BRANDING: Comment - Brand consultants must double up as environmentalists

An often-overlooked aspect of branding is environmental identity (EI), which might be defined as injecting the brand's philosophy and identity into a specific environment to create an experience for the audience in the marketplace.

Like other aspects of branding, EI relies on human perceptual psychology.

When people are in a seemingly familiar environment, they can co-relate to the brand value experience. All this happens within the critical 15-minute window when customers are fed with conscious and sub-conscious data and imagery that enables them to feel the existence of an identity.

EI thus becomes an important strategic platform and touch-point where people can feel that an identity lives within a product or service's environment.

For the brand consultant, the methodology lies squarely in understanding the brand's core identity, for it is essential to create an environment that fully encompasses and reflects the brand. The experience can then be shifted from the product or service to the retail environment in a way that reflects back on and amplifies both.

The brand consultant needs to be something of a conjurer and illusionist to invoke emotive visual cues, as well as three-dimensional elements, to visually create an audience's perception of brand personality and achieve a unique brand retail experience. This process has two critical elements: defining the dimensions of the physical environment, its possibilities and inherent weaknesses and using appropriate visual communications and right choice of materials for furnishing. Miele is one retailer which has overcome limitations of small showroom size and has transformed this disadvantage into an asset. In its Bangkok showroom for example, Miele creates a visually- striking space. The emphasis is on a high-end experience that is bold, ambient and completely different from the way in which white goods are traditionally marketed and sold. It wonderfully showcases their products as the Rolls Royce of white goods.

What are the advantages to contextualising the brand identity within its retail space? Firstly, the retailer will connect to the customer better because a distinctive environmental identity is an important strategic platform for communicating the values of a product's brand with great precision. Furthermore, the customer can see, touch and smell the brand.

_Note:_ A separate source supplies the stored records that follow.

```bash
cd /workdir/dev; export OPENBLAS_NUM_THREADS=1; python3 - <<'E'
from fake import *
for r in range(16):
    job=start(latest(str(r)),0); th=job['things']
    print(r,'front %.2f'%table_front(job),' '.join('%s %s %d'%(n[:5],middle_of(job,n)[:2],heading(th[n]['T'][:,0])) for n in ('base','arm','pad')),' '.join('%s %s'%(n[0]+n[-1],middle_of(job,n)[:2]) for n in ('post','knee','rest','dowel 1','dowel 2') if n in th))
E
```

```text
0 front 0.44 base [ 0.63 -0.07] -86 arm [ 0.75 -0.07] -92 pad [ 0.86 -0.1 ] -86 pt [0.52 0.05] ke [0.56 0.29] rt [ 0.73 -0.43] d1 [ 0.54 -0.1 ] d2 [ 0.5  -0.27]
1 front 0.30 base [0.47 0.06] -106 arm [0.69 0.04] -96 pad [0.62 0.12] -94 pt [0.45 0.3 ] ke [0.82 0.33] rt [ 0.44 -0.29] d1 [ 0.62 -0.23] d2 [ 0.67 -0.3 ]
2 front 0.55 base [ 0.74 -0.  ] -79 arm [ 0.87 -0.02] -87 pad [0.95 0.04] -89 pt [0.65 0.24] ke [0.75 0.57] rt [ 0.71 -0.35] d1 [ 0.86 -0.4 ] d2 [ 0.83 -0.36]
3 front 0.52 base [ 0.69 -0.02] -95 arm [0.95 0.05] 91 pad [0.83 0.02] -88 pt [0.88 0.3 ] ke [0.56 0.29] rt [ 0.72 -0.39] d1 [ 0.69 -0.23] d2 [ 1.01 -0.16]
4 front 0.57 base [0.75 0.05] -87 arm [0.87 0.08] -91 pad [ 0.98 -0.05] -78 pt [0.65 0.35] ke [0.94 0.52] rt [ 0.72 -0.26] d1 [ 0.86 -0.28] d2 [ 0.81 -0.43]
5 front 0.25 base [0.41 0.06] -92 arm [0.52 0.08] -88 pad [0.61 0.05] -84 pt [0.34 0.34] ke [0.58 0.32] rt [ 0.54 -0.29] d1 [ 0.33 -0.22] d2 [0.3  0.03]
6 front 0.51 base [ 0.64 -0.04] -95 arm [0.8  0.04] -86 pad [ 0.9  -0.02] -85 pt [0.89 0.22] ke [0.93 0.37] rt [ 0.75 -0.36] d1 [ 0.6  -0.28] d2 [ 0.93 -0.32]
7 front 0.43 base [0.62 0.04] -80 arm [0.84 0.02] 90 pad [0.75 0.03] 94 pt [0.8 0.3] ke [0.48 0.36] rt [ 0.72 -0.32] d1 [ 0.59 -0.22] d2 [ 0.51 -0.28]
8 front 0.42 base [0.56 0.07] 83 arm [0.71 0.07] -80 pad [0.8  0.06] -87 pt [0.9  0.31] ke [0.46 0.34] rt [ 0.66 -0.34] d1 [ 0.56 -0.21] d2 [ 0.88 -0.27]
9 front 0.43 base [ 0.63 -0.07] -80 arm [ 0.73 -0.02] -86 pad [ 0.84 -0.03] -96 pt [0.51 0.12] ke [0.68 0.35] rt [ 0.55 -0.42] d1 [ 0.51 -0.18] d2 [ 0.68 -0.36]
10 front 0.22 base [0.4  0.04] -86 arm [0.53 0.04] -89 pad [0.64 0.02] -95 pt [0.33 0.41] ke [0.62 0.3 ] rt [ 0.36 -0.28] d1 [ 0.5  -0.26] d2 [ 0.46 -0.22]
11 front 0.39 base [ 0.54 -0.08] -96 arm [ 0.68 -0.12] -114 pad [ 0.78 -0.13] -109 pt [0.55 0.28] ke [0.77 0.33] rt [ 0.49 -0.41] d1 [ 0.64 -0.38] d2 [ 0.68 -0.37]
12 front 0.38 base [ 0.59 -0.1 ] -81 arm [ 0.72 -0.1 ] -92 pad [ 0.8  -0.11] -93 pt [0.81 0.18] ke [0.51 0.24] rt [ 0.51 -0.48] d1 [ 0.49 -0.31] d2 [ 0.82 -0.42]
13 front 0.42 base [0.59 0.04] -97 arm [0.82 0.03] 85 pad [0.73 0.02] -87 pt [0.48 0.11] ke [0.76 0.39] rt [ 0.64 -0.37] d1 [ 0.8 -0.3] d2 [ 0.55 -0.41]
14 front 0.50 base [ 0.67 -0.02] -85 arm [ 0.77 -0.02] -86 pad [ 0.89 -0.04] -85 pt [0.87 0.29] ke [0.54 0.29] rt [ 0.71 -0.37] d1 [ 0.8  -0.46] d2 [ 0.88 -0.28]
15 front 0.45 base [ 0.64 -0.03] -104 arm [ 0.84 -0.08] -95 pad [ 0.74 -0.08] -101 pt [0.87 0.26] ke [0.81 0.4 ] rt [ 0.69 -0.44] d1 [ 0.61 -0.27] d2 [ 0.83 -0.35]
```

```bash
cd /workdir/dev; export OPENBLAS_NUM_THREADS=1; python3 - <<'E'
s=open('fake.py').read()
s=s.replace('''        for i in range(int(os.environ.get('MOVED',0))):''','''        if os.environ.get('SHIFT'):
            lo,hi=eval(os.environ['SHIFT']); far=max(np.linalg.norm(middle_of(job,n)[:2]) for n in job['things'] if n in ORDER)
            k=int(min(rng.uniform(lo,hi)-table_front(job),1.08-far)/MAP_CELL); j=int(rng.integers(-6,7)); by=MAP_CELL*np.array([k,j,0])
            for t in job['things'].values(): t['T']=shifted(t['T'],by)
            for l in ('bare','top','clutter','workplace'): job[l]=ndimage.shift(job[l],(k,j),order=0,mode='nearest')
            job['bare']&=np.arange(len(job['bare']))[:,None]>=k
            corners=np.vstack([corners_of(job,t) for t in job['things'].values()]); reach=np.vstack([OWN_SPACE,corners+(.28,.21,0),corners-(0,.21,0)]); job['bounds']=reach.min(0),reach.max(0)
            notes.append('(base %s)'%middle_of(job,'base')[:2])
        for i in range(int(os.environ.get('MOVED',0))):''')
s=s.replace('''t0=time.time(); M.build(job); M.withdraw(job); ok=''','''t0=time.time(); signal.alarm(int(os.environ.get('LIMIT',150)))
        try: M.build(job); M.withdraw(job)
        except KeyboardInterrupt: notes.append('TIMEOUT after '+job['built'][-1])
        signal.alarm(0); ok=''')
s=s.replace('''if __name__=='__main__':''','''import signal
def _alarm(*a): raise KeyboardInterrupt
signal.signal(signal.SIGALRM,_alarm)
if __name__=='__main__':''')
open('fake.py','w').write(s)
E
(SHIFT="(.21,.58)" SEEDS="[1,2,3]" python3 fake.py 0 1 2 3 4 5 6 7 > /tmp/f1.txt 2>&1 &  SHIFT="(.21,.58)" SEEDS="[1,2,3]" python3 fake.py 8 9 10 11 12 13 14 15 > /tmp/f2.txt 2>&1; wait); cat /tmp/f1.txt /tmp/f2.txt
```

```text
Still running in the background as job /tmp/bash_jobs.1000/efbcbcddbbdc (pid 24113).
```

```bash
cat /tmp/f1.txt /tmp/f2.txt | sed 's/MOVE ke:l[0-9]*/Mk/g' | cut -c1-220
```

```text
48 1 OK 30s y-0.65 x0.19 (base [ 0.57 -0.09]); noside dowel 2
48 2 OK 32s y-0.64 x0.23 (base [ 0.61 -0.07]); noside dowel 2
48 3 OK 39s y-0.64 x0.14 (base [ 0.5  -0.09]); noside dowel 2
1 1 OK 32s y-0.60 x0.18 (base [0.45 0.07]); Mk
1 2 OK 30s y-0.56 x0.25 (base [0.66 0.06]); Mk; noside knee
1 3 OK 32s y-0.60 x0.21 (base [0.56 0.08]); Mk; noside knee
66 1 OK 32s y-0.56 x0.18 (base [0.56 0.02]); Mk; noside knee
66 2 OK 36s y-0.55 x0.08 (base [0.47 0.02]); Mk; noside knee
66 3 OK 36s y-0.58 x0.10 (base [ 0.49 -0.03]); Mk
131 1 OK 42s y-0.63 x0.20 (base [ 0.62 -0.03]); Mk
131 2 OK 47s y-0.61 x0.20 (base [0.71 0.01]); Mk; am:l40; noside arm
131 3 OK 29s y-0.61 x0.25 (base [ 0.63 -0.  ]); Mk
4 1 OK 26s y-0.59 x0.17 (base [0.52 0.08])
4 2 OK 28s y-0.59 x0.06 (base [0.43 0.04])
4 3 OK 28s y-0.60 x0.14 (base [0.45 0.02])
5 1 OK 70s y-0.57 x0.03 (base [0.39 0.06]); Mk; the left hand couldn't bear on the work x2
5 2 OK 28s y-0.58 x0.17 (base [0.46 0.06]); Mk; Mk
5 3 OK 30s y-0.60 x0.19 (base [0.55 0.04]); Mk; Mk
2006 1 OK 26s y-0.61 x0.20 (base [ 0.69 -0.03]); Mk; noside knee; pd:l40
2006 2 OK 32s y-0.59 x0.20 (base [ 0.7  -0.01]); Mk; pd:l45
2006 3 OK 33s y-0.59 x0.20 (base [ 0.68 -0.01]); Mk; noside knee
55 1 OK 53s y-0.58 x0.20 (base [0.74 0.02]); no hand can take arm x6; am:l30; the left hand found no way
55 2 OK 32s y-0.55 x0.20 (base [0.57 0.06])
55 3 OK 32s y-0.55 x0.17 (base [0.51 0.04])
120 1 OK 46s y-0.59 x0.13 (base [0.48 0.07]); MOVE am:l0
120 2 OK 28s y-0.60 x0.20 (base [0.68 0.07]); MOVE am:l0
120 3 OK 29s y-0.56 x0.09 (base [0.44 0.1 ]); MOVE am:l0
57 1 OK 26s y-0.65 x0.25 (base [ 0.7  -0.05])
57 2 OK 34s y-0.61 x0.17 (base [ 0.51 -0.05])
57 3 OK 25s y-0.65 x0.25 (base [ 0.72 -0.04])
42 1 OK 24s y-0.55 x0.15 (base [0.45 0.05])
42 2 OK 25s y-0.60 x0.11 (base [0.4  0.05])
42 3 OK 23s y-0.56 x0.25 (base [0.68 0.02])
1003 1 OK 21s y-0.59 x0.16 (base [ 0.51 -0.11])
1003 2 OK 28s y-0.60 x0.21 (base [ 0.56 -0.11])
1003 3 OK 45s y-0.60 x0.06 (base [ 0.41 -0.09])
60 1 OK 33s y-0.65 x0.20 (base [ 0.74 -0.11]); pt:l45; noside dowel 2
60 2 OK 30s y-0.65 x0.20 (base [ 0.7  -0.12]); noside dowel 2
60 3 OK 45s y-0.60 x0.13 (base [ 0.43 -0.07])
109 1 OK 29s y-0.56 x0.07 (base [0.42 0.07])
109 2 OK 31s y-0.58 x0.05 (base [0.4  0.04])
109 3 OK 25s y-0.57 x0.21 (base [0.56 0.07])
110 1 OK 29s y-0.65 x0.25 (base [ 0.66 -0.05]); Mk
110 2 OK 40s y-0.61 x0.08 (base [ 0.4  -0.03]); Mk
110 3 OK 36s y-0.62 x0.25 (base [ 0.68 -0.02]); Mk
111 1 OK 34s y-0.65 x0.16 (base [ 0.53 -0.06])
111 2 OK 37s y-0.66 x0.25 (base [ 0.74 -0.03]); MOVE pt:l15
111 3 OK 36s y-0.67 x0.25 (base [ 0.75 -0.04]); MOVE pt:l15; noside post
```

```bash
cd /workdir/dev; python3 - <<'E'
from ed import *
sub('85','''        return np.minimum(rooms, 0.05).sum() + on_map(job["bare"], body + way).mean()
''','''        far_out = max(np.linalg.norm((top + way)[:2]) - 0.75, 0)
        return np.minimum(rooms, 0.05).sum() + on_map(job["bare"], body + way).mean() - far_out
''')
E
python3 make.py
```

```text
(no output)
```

Secondly, a focus on retail environment creates brand preference. Physical space offers the possibility of literally and figuratively communicating with customers at the moment of purchase (one-to-one marketing). Creating trust and good experiential visual associations concerning the customer's environment will ultimately lead to customer loyalty. Thirdly, creating an EI with a powerful thematic element creates an experience that trendsetters will adopt and which will stand the test of time. And endurance of the brand over time is and always has been the acid test of brand potency.